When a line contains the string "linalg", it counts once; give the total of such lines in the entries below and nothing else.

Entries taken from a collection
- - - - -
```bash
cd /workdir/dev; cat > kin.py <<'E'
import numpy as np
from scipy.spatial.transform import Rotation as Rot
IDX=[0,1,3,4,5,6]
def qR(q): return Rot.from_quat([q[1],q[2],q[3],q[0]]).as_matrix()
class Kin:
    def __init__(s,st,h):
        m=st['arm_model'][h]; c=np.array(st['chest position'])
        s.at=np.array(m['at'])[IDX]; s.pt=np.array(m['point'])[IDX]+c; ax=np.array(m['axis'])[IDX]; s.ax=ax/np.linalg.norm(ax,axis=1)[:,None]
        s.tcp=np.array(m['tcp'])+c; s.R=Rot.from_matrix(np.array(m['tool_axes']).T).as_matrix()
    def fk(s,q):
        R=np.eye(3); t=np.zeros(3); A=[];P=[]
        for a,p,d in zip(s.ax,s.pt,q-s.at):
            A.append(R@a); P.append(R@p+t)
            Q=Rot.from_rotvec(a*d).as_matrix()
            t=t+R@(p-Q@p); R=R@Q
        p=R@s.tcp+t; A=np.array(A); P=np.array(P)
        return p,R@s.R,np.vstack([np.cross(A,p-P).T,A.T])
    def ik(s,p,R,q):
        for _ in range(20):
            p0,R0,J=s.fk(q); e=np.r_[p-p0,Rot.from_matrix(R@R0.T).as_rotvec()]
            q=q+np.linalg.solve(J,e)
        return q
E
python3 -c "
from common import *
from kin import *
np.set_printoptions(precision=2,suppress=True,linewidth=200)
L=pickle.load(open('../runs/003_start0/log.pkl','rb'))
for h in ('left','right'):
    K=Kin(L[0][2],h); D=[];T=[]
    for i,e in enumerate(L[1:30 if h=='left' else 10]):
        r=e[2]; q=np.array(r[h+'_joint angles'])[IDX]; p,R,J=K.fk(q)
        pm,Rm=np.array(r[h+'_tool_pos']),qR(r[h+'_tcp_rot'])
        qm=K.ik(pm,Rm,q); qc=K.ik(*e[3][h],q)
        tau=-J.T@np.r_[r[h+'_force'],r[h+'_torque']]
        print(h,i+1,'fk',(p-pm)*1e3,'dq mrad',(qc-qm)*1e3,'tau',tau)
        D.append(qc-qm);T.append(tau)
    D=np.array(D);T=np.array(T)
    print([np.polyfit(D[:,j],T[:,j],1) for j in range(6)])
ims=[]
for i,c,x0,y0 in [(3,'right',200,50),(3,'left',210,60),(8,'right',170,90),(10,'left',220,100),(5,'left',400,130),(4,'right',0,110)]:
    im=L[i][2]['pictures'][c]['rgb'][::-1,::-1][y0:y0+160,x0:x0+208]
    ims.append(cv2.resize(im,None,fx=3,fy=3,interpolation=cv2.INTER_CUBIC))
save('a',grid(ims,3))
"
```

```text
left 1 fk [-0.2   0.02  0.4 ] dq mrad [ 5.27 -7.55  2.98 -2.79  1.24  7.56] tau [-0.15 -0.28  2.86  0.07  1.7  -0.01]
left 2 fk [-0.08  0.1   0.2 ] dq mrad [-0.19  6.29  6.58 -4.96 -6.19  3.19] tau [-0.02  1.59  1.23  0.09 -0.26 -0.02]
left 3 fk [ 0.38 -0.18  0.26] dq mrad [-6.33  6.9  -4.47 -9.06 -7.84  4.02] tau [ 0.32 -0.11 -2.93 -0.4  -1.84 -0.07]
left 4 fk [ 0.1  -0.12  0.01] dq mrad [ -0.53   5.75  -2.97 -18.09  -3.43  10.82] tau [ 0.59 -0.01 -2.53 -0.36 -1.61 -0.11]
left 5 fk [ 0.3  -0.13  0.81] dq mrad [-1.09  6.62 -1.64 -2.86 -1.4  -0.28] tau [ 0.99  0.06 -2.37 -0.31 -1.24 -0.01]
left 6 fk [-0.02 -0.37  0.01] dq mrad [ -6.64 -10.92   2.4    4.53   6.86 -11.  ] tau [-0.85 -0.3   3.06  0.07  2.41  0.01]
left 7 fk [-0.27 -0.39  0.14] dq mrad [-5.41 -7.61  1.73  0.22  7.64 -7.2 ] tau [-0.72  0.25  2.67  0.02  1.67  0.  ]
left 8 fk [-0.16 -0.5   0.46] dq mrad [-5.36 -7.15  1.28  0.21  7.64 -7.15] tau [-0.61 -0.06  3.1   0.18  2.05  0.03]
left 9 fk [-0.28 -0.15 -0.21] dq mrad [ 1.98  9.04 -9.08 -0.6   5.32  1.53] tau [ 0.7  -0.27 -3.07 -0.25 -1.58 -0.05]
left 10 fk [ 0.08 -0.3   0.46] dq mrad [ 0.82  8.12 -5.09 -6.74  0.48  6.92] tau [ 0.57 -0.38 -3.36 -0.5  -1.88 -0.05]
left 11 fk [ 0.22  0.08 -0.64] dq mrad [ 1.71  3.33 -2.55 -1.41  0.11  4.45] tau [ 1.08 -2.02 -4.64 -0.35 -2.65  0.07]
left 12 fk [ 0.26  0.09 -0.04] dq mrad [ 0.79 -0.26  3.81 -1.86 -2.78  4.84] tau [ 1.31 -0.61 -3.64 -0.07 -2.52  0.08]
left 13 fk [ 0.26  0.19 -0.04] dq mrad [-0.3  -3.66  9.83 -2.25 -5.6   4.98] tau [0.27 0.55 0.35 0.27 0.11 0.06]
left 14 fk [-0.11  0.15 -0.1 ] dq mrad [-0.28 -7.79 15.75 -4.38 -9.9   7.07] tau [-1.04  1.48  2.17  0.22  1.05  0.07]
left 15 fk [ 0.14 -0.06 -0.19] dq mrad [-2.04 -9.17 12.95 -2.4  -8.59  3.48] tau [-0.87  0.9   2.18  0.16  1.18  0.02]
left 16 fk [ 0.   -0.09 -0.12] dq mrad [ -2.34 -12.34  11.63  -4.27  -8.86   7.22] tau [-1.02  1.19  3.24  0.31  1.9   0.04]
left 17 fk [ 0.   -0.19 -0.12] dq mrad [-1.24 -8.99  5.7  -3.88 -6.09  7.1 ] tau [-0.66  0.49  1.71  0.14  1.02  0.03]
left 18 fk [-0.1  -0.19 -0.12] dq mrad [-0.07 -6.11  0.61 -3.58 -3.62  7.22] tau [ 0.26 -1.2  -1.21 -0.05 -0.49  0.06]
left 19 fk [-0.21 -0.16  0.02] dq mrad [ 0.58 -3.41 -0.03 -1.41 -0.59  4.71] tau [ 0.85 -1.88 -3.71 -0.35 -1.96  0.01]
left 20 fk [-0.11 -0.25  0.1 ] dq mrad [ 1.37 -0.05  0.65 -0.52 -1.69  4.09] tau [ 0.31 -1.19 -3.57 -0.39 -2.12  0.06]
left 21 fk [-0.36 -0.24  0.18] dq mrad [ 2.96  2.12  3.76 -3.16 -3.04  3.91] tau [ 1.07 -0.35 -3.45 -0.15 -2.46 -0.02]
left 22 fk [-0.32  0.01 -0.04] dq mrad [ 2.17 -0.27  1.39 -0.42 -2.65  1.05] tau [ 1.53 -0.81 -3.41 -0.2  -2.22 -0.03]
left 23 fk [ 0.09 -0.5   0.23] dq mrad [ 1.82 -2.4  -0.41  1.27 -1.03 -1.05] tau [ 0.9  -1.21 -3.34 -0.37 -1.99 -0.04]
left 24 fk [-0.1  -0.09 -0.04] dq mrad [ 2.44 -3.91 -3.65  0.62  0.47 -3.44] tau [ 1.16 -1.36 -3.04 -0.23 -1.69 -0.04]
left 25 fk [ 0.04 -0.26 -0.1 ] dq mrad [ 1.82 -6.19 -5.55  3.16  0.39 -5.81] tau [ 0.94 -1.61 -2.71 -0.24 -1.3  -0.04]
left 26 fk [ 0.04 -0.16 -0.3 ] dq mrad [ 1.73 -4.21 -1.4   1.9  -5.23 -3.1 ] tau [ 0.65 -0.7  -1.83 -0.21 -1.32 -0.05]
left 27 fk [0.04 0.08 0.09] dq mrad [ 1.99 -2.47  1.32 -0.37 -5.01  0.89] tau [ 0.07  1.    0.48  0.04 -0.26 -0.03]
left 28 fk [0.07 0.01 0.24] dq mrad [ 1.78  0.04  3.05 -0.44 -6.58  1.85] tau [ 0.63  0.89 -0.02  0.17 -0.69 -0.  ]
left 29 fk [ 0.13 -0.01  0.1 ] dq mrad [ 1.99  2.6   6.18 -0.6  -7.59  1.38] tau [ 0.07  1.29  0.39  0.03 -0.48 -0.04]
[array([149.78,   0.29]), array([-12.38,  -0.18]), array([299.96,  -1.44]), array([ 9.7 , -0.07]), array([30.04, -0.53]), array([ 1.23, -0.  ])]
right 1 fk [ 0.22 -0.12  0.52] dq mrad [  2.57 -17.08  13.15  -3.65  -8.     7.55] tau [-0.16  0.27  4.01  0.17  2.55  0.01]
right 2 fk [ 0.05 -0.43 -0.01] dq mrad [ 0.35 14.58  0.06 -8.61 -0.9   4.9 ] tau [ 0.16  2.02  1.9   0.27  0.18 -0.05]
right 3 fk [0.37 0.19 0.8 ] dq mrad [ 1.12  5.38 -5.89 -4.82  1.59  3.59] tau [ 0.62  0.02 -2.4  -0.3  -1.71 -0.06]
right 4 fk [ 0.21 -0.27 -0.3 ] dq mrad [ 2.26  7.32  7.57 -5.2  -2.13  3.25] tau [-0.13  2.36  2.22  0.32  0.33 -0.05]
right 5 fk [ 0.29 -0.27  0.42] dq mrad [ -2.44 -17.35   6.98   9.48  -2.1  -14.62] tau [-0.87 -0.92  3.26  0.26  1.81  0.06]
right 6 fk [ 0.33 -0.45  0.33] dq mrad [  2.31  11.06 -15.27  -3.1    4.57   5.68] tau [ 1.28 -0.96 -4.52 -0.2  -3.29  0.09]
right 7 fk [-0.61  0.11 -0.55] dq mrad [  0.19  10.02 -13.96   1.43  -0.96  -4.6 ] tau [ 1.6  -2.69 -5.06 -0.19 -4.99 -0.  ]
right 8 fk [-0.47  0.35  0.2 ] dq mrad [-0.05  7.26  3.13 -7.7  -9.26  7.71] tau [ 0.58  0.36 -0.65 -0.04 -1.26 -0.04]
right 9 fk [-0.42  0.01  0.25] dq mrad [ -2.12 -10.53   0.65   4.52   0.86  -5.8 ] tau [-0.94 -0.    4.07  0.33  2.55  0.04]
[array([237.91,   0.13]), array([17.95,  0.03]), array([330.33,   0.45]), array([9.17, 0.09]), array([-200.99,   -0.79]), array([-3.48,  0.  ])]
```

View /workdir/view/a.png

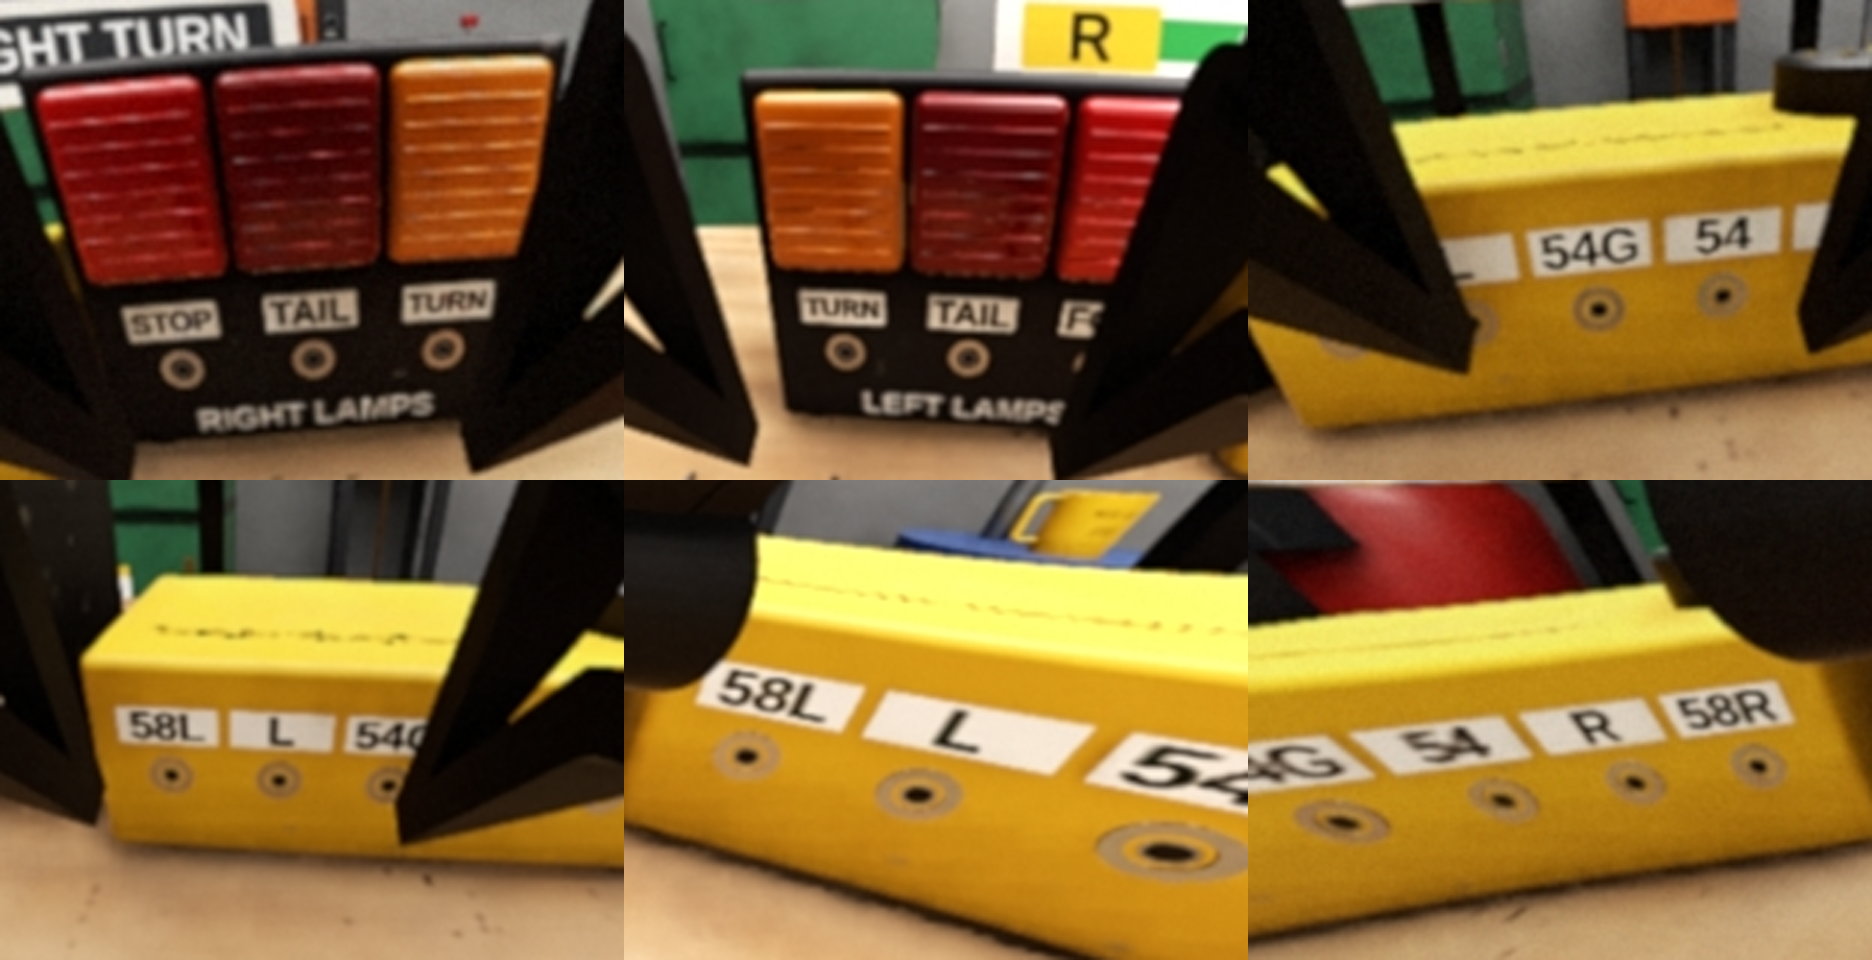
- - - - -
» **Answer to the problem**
2